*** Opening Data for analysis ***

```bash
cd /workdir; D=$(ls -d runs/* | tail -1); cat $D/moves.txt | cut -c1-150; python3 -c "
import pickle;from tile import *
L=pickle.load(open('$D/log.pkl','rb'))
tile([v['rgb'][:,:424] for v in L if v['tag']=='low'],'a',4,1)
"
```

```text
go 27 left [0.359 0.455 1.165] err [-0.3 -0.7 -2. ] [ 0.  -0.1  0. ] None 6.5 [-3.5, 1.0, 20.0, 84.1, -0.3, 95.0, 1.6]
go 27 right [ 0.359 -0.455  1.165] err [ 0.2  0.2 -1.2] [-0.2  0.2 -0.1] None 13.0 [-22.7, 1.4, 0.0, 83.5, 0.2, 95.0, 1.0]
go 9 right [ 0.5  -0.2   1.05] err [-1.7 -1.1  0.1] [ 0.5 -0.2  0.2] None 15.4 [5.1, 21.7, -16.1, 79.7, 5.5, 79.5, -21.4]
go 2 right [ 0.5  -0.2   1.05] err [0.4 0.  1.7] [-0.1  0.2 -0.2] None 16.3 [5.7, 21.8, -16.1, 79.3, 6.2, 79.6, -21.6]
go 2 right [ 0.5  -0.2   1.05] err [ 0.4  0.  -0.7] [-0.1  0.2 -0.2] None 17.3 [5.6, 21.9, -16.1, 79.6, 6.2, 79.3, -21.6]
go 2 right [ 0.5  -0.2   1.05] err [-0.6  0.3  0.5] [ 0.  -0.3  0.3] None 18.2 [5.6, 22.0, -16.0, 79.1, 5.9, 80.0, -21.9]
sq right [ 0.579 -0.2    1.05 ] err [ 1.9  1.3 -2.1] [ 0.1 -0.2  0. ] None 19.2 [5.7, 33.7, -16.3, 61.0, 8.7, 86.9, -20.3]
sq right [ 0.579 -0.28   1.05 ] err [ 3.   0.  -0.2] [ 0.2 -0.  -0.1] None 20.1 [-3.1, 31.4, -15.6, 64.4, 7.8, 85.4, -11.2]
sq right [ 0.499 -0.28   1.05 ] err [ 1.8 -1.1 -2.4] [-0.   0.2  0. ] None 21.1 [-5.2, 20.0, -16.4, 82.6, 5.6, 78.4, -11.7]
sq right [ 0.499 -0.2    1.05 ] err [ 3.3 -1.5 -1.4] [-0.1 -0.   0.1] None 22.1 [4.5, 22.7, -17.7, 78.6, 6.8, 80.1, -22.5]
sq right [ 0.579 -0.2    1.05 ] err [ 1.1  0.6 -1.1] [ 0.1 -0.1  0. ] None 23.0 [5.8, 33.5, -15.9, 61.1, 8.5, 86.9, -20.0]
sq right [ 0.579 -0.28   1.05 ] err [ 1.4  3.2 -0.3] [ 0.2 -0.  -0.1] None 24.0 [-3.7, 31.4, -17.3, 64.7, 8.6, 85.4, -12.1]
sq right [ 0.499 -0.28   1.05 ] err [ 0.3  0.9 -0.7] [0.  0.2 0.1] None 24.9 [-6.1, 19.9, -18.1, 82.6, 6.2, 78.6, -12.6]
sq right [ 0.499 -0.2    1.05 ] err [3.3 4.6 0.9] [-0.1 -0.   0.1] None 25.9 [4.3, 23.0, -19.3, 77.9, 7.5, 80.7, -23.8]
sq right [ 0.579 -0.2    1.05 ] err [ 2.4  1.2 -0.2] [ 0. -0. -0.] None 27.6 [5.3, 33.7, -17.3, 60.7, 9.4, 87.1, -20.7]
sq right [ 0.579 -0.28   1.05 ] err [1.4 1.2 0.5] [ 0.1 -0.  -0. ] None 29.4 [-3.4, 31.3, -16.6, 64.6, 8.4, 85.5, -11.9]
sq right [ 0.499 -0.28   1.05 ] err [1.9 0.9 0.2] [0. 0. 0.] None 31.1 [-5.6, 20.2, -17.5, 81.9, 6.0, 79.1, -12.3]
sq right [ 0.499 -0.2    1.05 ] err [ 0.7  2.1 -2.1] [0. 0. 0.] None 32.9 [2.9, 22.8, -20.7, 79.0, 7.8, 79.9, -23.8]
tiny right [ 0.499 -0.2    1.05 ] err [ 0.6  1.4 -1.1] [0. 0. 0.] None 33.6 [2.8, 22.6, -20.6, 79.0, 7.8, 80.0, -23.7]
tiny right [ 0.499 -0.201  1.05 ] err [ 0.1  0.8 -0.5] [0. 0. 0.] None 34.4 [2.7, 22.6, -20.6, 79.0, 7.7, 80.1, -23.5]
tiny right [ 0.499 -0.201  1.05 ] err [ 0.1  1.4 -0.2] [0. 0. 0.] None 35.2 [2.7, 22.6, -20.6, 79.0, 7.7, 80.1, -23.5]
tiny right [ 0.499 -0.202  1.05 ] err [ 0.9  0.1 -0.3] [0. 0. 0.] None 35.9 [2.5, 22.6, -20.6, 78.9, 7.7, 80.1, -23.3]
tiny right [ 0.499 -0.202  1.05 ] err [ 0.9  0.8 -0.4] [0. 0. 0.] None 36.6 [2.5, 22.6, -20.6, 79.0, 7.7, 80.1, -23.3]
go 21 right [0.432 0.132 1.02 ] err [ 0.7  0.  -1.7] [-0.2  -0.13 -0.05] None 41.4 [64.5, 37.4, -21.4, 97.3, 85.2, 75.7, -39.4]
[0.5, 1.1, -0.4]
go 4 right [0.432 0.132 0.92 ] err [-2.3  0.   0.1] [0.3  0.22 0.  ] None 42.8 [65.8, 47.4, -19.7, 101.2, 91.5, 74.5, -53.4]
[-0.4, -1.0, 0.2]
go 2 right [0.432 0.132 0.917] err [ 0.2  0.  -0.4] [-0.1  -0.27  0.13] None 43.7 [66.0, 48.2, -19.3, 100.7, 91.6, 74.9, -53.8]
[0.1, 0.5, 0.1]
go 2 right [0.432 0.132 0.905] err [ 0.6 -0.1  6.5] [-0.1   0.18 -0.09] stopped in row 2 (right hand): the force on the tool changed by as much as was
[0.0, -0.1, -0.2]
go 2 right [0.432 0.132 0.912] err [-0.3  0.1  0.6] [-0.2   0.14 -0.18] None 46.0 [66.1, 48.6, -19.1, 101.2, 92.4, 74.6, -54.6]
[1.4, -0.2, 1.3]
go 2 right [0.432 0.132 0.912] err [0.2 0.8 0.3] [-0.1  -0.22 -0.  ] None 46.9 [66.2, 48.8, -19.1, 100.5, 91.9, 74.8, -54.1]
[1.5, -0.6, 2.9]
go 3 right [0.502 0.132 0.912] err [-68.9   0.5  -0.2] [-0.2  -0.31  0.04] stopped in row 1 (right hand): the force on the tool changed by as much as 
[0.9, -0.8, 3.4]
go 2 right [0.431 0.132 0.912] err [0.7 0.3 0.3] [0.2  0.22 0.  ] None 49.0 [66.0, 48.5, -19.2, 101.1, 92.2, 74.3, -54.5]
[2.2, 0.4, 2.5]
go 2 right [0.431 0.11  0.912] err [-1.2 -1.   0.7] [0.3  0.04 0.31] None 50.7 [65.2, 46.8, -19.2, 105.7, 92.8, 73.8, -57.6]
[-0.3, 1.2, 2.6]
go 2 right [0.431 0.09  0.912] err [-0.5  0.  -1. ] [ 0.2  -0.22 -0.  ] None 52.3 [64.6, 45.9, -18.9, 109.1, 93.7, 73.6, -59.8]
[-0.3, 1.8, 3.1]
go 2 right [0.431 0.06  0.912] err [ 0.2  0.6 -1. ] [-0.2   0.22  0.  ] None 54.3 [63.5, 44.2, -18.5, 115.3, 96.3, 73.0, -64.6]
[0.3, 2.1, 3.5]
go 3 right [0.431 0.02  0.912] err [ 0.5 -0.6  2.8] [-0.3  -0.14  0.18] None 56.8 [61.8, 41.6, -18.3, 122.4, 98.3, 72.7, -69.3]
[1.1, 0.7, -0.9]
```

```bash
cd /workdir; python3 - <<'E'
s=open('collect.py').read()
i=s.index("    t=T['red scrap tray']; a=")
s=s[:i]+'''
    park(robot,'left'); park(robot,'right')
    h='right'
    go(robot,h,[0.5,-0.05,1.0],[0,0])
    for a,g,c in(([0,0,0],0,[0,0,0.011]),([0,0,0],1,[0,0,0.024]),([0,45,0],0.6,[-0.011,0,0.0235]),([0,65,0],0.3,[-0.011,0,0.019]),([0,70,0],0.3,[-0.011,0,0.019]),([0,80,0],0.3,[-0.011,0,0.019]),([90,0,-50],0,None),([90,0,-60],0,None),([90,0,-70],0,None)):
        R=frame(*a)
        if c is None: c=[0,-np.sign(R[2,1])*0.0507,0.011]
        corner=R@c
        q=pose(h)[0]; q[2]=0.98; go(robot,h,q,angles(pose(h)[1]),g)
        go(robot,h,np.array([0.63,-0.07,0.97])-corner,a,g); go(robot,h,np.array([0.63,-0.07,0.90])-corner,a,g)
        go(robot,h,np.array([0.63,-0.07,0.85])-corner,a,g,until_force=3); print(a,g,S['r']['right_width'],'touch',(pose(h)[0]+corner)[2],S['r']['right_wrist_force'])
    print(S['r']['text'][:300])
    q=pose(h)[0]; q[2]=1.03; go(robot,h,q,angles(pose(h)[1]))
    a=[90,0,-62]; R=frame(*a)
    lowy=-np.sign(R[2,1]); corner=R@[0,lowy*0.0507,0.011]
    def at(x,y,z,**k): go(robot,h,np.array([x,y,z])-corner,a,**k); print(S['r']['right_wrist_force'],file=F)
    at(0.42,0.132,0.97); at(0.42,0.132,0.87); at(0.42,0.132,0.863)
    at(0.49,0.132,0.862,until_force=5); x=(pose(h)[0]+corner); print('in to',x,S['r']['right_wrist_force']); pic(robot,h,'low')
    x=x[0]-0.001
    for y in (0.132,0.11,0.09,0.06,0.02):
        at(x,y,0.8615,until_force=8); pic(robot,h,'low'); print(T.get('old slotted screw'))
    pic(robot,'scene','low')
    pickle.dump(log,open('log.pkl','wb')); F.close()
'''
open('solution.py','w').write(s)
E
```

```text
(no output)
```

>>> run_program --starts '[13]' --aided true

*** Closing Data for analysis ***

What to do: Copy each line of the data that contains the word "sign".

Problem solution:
        if c is None: c=[0,-np.sign(R[2,1])*0.0507,0.011]
    lowy=-np.sign(R[2,1]); corner=R@[0,lowy*0.0507,0.011]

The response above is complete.